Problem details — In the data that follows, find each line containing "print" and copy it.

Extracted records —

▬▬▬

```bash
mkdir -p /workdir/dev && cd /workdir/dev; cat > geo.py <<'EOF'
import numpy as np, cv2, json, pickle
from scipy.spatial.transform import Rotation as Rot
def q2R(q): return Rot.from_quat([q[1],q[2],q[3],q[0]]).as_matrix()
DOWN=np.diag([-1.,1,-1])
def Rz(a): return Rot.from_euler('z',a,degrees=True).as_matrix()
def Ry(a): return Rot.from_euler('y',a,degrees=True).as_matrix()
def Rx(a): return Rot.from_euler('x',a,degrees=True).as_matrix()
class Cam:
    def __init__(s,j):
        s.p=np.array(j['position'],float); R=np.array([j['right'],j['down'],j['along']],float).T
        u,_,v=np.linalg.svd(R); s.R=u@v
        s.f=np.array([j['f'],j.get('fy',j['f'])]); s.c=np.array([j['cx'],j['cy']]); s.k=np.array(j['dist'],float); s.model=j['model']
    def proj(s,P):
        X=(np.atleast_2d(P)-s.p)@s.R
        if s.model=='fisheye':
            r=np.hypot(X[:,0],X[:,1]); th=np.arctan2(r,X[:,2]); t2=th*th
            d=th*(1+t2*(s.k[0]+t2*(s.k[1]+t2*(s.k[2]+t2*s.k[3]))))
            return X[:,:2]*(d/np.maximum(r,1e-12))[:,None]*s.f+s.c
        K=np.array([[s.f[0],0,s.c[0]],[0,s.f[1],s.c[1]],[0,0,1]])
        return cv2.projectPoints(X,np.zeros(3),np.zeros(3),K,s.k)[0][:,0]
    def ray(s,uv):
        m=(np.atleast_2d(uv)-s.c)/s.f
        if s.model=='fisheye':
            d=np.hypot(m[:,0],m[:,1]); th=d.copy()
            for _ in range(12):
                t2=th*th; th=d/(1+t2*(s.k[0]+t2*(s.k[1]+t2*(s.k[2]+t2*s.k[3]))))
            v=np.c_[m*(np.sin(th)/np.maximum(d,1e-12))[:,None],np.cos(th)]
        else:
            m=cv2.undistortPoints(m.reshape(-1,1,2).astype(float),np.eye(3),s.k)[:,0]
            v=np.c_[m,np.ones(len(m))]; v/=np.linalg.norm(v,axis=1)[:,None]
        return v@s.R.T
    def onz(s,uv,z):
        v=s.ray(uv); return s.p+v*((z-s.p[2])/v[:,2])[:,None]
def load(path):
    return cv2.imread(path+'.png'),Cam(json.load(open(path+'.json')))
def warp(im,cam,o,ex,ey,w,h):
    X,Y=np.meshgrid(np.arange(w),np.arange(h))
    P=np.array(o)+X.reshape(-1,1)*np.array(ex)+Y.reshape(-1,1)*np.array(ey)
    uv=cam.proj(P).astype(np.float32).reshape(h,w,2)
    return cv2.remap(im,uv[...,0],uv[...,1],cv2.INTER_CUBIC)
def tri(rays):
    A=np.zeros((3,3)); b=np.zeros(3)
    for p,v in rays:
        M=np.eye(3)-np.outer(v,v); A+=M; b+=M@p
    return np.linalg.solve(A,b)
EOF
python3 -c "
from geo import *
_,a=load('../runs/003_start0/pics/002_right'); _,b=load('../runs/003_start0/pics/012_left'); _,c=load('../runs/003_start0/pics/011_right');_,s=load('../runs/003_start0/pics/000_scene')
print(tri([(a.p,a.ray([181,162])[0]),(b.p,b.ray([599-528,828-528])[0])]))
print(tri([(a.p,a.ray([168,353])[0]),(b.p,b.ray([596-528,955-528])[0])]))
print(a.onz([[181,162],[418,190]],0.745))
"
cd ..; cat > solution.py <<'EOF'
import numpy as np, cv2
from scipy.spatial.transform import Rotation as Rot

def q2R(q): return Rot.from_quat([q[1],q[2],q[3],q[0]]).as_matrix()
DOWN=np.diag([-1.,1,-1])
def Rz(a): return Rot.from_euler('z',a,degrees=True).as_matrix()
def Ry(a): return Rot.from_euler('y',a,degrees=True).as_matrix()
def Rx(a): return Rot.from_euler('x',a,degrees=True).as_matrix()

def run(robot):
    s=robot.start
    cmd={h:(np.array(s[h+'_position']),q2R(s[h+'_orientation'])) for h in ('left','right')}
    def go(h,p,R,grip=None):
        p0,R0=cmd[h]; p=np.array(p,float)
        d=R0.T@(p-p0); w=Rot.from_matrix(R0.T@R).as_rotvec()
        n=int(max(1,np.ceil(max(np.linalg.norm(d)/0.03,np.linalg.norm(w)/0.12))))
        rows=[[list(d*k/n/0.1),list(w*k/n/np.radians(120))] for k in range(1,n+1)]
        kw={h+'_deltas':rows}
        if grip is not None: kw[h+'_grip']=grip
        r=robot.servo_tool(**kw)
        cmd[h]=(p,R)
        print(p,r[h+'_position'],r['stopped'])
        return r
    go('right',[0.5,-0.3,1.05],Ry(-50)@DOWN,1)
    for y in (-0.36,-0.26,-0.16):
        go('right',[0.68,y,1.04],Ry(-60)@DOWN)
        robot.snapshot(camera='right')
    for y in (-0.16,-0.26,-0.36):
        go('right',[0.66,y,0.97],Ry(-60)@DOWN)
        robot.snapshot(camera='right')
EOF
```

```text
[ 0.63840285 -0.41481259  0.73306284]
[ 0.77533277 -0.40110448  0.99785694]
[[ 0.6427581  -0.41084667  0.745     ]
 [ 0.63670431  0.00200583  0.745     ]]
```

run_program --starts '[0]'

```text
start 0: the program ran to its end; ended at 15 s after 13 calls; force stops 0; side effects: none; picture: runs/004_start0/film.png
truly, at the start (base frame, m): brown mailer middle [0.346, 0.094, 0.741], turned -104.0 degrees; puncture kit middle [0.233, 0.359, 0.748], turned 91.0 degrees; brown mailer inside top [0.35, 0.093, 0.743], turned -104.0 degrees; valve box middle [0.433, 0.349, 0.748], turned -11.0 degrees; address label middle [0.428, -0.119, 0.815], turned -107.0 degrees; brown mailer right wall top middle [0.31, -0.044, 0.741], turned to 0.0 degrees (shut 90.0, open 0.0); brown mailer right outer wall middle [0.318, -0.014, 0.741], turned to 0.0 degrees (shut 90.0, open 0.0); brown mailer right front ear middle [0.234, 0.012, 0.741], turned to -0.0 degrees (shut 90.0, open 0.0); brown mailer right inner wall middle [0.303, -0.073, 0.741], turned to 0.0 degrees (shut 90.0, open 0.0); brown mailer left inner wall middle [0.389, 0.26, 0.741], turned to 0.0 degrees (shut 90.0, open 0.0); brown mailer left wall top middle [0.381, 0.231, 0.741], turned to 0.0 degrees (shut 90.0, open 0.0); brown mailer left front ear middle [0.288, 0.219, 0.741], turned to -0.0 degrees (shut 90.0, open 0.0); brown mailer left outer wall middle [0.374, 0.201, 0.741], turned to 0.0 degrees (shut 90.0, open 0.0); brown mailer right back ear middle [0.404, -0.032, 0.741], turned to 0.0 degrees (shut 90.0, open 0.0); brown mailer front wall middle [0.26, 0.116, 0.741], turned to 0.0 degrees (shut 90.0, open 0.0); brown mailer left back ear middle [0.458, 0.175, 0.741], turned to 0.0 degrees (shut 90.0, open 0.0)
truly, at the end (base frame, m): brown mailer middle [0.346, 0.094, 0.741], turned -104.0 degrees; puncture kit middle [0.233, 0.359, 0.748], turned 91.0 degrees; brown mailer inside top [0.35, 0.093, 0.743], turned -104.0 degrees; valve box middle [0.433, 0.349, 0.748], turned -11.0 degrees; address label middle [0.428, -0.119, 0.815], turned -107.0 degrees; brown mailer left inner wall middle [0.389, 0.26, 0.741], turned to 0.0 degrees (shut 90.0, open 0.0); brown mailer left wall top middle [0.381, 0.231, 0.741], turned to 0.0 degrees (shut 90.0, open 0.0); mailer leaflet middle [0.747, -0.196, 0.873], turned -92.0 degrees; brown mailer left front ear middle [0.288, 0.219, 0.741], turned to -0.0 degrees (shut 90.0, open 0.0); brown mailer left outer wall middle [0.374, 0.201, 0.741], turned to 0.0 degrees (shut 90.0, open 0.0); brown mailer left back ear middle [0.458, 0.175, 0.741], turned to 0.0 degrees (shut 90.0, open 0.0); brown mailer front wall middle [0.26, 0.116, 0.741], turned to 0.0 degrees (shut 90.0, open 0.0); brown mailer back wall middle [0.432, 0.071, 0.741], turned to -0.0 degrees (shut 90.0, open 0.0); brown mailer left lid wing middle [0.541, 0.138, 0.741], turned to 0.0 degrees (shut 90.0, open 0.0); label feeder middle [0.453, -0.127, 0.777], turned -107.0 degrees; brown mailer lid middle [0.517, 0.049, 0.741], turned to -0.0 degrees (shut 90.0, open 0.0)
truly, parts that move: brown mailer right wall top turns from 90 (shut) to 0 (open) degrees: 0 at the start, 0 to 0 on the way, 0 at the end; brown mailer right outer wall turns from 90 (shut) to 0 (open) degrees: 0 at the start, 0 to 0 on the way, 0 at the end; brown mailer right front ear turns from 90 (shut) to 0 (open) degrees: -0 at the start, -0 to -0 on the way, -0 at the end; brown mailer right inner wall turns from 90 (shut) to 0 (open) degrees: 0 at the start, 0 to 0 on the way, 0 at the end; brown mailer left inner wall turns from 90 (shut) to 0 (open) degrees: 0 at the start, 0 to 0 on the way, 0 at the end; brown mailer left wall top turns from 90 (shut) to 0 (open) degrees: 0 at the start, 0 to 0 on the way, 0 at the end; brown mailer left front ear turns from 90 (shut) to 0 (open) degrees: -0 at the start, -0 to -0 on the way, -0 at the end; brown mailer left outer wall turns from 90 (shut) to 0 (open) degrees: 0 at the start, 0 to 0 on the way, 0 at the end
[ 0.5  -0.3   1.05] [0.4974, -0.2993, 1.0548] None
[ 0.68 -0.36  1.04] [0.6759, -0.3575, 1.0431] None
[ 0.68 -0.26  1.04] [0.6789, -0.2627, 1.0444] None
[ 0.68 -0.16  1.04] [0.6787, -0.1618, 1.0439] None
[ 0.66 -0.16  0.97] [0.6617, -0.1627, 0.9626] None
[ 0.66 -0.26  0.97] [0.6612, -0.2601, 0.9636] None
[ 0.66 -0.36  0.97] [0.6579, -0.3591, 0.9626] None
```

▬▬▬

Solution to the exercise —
print(tri([(a.p,a.ray([181,162])[0]),(b.p,b.ray([599-528,828-528])[0])]))
print(tri([(a.p,a.ray([168,353])[0]),(b.p,b.ray([596-528,955-528])[0])]))
print(a.onz([[181,162],[418,190]],0.745))
        print(p,r[h+'_position'],r['stopped'])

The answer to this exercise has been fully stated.